第2話 売布宮

「覚えてくれていましたか」

売布宮と呼ばれた男は、にこりと笑った。

「ところで、どうですか。その後の生活のご様子は」と安藤に尋ねる。


「おかげさまで、なんとか生きていますよ」

売布宮を十年ぶりに見たが、十年前と今の印象は全く変わっていない。最初は新人の刑事かと思ったが、あとで更生局の職員と知った。当時から年齢不詳で二〇代にも見えたし、四〇代にも見えた。あれから十年経っているのだから、十年分の月日が顔に刻まれているはずだが、今もなお、二〇代なのか、四〇代なのかも分からない。とはいえ、あれから十年経っている。まさかまだ二〇代ということはないだろう。


生きている気配のない男、それが売布宮の印象だ。そのため、彼から「再会を祝して、いまからレストランにでも行きませんか」と誘われたときは、売布宮にも食事の必要があるんだなと少し意外に思った。


「ここから歩いて五分くらいですし、もちろん私がおごりますよ。ドレスコードもないですし、料理は、持ち帰ってもいいですから。いかがですか」

今夜の予定はないが、別にレストランに行きたいとも思わない。しかし、売布宮に聞きたいことは、いくつもある。それはこの十年間、いくど考えても答えが出ず、最近では問い続けることこそが答えなのではないかと思うに至った問題について、だ。


売布宮の方では、安藤のその沈黙を肯定と受け取った。

「では行きましょうか。近いので歩きますが、構いませんね」

「ええ、大丈夫です」

売布宮に付き合うことに決め、街灯に照らされた舗装路をレストランに向かって二人で歩き始める。二人の関係を知らない周囲の人からは、友人同士に見えたかもしれない。


レストランに着いた安藤は、店構えを見て少し戸惑った。よく手入れされたエクステリアといい、窓から見える落ち着いたインテリアといい、一目で高級店と分かる。ドレスコードのないレストランというから、安くてうまい合成加工肉ハンバーグが売りのファミレスくらいに考えていたが、どうやら高級フランス料理の店だ。


店内は、ろうそくを模した雰囲気のある照明が揺らめき、人気店なのか、それなりに混んでいた。クロークでコートを預けたあと、席に案内される。十数卓あるテーブル席は満席に近かったにもかかわらず、窓際のかなり良い席に案内された。売布宮は事前にこの席を予約していたのかもしれない。椅子もテーブルも装飾が凝っていて、クッションも厚い。


着席するなり、安藤は売布宮に尋ねた。

「この席を予約していたんですか」

「ええ、ちょっとした用事がありましてね」

「用事があるのに、急に私が来てもよかったんですか」

「ええ。問題ありません。その用事というのは、安藤さんにも関係していますから」

そう言いながら売布宮が笑う。その笑みに嫌な予感を感じ取った。


ややあってソムリエがテーブルにやって来て挨拶と自己紹介をしたあと、ワインのメニューを開く。ワインの説明が必要かどうかを尋ねられた。

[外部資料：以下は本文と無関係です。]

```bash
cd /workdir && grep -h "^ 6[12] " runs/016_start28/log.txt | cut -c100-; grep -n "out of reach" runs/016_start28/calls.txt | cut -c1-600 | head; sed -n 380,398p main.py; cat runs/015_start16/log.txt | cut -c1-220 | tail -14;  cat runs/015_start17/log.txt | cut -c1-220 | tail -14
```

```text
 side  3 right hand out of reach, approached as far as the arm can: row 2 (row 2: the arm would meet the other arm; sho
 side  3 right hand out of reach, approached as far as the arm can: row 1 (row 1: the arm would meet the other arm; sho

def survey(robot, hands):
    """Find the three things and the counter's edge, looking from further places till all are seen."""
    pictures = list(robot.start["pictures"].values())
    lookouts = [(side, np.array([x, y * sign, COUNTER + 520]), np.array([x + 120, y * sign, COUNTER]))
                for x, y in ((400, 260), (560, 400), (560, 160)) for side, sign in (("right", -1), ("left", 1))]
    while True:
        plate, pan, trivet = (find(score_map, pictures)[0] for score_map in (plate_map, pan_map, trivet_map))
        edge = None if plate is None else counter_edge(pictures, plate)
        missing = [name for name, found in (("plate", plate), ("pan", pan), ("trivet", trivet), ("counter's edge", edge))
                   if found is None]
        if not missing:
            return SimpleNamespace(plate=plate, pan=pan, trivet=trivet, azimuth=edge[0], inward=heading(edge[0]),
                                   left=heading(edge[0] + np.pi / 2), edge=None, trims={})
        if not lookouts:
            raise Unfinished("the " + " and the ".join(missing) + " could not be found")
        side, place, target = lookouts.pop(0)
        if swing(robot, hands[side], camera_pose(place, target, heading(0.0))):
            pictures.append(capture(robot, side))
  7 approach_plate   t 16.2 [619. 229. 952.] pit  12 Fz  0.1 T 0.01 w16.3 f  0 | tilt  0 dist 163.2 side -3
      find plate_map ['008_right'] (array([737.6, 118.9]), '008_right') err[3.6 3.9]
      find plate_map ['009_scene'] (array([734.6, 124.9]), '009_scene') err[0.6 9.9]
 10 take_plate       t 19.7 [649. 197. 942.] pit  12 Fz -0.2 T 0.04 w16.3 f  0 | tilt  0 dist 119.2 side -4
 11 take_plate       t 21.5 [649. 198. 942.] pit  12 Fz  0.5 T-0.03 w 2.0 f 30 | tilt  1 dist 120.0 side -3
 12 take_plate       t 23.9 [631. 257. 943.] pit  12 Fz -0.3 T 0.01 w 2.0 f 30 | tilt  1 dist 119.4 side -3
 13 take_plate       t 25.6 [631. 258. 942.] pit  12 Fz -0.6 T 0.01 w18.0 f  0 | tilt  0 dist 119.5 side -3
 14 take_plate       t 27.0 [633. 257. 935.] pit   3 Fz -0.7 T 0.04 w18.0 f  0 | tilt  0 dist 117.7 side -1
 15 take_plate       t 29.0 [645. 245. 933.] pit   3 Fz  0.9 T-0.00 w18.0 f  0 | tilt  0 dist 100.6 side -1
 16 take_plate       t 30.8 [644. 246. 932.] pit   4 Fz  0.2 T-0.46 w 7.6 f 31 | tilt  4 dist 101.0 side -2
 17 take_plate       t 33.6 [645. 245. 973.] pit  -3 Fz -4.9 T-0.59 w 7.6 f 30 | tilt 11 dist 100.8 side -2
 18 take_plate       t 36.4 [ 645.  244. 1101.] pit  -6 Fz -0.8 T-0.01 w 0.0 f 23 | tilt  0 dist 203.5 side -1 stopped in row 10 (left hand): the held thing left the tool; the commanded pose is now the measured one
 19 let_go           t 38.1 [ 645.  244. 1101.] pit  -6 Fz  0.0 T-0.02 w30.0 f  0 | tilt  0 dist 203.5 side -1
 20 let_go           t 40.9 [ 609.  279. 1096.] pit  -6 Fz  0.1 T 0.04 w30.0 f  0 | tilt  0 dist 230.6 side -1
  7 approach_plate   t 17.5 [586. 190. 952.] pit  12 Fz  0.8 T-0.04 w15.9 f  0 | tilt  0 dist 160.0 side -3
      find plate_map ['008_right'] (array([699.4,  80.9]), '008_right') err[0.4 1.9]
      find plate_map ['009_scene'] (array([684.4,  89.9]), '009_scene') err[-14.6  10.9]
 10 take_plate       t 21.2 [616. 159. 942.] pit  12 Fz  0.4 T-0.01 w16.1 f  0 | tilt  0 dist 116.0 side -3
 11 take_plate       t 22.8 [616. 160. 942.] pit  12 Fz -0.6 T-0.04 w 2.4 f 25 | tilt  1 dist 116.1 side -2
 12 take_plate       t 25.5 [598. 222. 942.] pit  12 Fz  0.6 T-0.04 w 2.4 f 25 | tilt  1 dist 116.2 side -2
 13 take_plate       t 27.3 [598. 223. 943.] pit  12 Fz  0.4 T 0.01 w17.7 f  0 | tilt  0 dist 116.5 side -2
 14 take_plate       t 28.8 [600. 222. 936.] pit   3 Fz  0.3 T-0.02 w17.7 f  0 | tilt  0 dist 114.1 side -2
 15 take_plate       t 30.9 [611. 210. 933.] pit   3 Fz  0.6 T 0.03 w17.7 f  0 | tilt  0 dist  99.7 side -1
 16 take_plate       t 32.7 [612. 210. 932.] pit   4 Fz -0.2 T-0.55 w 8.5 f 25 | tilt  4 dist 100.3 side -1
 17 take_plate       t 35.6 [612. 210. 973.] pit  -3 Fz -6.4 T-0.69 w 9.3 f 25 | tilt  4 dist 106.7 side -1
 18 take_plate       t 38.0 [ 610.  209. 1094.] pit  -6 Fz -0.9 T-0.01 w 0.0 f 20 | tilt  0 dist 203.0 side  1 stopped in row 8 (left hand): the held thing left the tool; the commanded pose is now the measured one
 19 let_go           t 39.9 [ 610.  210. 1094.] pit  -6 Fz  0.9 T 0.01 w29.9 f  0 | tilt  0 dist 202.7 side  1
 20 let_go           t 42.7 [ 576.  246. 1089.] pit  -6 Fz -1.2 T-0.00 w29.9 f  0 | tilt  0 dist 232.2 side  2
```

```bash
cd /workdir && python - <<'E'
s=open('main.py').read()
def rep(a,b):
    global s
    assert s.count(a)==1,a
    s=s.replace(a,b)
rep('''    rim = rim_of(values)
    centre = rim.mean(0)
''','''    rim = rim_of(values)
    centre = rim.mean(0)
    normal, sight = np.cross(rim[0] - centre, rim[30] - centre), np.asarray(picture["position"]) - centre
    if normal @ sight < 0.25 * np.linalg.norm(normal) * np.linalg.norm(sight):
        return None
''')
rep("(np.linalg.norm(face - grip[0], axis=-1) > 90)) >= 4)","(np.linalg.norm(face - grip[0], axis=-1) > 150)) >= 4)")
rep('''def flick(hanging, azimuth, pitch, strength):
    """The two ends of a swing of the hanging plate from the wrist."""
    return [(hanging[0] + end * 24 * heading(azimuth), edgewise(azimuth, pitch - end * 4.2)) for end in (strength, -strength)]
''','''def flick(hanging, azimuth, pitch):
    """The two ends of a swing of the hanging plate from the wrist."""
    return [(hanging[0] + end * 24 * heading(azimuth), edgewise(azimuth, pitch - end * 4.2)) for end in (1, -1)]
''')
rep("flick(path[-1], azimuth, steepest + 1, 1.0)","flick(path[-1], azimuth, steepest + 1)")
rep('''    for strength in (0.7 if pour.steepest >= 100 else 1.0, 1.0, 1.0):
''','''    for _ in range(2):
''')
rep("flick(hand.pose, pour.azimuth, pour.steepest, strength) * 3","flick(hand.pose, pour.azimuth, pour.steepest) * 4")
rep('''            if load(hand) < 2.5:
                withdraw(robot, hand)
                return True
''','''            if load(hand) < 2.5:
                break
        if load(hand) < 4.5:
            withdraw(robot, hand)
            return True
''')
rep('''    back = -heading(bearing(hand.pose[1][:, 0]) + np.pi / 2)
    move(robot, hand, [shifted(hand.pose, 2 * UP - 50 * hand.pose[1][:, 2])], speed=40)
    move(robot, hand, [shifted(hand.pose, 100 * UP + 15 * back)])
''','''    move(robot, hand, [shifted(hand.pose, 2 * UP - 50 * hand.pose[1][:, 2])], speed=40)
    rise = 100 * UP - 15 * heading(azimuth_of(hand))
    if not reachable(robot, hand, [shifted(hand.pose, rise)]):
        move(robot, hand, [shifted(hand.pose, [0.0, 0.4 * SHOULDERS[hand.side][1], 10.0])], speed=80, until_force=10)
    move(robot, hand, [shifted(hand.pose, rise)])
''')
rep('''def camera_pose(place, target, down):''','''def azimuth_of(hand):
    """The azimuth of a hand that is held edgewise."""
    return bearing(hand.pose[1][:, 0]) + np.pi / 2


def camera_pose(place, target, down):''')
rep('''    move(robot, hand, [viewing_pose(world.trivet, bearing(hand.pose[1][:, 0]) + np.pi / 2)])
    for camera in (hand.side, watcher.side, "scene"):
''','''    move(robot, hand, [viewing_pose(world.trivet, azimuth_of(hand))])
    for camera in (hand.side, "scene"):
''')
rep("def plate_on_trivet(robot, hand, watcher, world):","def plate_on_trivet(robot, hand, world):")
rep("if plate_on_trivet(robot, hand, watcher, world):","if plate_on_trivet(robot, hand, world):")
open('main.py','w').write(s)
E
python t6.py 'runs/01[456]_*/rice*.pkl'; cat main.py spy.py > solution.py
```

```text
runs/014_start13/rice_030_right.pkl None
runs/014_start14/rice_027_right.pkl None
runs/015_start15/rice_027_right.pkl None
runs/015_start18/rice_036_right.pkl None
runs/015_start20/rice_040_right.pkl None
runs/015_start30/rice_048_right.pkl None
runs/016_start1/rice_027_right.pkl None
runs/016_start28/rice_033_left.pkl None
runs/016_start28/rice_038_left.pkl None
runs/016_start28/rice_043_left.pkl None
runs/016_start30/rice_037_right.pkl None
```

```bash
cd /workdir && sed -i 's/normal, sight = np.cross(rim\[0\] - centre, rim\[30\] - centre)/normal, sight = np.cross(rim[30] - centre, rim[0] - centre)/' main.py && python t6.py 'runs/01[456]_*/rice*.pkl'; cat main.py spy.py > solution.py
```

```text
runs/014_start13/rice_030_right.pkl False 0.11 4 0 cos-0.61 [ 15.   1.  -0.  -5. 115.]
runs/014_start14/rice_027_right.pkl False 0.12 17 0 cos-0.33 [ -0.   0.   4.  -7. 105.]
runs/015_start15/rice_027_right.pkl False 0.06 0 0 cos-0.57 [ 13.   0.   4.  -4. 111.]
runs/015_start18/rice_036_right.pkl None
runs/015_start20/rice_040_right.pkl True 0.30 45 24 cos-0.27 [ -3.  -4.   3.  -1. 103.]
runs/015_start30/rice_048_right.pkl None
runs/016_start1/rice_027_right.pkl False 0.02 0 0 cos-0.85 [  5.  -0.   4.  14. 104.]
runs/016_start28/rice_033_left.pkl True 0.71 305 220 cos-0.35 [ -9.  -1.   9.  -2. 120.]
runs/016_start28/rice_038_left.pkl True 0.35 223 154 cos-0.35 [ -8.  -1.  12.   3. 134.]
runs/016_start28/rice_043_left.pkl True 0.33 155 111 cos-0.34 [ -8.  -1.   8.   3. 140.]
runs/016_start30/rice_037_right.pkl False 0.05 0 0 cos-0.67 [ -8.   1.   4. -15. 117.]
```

「酒は飲まないので、開栓されていないボトル入りのミネラルウォーターをお願いします」と安藤。ソムリエはその注文に戸惑いを覚えたようだったので、そのまま持ち帰るからと説明すると、事情を察して、かしこまりましたとだけ言った。


売布宮もボトル入りのミネラルウォーターを頼み、ソムリエに持ってこさせた。彼は水を飲みながらメニューを眺める。

「会計はこっちの経費で持ちますから、どうぞお好きなものを注文してください」


そうはいうものの、安いレストランでもないので、あまり高いものを選ぶのは気が引ける。少し考えて、前菜、スープ、メイン一品、デザートだけの一番安いコース料理を注文することにした。

メイン料理は、安い培養魚を選び、デザートとセットのコーヒーは、ハーブティーに変えてもらう。夜にカフェインを摂ると眠れなくなるからだ。


そんな安藤に気を遣ったのか、売布宮の注文は、ハーブティーを除いて安藤とまったく同じだった。